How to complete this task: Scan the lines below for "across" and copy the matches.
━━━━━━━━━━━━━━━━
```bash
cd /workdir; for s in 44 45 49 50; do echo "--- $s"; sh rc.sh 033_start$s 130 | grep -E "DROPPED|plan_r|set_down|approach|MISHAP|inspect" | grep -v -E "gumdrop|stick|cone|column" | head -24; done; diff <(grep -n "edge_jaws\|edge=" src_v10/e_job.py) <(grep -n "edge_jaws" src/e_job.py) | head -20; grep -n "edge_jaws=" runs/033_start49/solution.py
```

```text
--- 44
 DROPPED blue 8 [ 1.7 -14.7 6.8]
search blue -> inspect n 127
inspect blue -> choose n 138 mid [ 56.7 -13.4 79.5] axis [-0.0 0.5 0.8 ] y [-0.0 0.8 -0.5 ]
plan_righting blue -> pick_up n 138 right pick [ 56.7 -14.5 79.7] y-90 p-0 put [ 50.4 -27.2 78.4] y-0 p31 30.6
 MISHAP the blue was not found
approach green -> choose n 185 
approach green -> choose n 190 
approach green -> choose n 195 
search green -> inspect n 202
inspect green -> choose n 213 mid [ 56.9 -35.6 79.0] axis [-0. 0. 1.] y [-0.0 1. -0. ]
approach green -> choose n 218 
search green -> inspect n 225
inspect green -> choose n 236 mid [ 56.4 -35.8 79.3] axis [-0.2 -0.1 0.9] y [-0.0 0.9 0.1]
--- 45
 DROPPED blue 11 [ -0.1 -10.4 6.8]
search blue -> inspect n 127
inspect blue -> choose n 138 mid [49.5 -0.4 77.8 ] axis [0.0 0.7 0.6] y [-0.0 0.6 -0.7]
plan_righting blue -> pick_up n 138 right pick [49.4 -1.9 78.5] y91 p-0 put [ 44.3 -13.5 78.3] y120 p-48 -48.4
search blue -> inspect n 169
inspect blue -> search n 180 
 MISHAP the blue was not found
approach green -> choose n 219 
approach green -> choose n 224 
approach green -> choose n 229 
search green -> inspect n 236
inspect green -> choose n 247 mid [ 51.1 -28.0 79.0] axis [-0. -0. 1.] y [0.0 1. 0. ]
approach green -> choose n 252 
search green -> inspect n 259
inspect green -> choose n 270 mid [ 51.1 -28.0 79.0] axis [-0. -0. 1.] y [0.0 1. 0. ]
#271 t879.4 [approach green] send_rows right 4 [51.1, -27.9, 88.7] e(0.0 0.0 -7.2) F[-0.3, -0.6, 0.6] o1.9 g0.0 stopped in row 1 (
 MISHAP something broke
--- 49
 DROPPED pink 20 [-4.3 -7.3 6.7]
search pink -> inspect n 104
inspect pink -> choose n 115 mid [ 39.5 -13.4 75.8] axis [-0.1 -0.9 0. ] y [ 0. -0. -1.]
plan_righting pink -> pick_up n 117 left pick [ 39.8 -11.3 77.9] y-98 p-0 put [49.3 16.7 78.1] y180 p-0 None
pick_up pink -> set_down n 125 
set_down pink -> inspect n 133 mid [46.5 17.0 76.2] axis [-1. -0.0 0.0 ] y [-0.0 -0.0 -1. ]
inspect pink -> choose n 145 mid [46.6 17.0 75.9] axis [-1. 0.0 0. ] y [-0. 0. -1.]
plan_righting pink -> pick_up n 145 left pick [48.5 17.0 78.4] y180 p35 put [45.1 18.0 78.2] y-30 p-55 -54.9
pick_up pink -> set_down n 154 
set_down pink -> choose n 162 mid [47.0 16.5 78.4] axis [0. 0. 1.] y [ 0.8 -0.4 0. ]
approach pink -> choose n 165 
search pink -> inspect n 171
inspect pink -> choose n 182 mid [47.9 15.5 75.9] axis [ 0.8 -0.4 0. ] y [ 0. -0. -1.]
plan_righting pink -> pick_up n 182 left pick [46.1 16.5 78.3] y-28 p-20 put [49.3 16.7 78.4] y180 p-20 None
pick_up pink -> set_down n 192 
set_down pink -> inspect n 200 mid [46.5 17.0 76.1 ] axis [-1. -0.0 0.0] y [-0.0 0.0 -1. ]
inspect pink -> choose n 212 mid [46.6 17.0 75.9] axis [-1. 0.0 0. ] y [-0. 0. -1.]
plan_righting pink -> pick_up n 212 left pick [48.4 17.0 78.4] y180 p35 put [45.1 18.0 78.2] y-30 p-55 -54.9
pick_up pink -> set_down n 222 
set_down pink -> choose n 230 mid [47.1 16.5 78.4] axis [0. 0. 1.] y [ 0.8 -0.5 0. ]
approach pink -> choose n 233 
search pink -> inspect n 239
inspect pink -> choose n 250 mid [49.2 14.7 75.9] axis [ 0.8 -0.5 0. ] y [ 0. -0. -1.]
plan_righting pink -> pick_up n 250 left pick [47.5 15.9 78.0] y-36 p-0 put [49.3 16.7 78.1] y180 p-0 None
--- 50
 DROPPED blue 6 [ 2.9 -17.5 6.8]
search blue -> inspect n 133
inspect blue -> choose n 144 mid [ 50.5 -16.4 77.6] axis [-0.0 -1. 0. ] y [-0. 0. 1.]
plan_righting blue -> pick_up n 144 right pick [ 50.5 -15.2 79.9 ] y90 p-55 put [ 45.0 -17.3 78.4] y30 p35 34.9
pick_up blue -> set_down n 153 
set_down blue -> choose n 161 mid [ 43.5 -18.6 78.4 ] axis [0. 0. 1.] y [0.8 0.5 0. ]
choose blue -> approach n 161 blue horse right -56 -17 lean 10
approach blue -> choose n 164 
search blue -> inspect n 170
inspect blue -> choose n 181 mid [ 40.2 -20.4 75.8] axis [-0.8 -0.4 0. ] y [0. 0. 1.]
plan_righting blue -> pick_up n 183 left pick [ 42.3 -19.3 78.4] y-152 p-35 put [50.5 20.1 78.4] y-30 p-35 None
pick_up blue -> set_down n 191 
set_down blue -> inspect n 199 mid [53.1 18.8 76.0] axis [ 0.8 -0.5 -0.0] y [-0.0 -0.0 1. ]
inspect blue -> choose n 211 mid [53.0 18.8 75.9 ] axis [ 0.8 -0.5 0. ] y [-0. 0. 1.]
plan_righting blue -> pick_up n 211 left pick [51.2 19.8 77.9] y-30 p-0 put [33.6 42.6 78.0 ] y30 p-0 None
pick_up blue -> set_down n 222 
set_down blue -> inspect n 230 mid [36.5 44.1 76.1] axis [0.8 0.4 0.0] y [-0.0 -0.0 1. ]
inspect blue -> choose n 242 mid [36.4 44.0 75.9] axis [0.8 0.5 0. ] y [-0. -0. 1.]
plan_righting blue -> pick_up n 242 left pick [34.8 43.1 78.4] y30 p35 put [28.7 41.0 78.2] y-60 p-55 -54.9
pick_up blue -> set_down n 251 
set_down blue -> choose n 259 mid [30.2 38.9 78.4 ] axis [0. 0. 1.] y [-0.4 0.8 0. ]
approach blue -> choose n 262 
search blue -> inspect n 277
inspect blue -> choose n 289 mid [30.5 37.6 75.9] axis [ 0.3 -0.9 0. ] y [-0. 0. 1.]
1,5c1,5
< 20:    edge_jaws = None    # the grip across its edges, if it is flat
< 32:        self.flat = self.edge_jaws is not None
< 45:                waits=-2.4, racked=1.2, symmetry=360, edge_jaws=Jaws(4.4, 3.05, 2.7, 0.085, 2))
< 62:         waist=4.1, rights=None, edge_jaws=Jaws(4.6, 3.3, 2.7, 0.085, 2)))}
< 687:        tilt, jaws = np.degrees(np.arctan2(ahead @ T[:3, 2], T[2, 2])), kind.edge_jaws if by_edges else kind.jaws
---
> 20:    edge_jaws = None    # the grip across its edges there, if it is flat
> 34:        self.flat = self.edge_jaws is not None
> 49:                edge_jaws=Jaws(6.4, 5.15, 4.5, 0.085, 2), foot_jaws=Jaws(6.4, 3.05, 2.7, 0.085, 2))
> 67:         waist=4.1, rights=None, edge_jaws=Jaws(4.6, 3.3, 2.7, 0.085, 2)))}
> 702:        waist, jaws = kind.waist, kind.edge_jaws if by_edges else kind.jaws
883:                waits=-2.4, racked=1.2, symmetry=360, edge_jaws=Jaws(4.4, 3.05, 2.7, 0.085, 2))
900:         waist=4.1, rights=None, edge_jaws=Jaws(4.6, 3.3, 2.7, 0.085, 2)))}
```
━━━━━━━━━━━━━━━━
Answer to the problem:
< 20:    edge_jaws = None    # the grip across its edges, if it is flat
> 20:    edge_jaws = None    # the grip across its edges there, if it is flat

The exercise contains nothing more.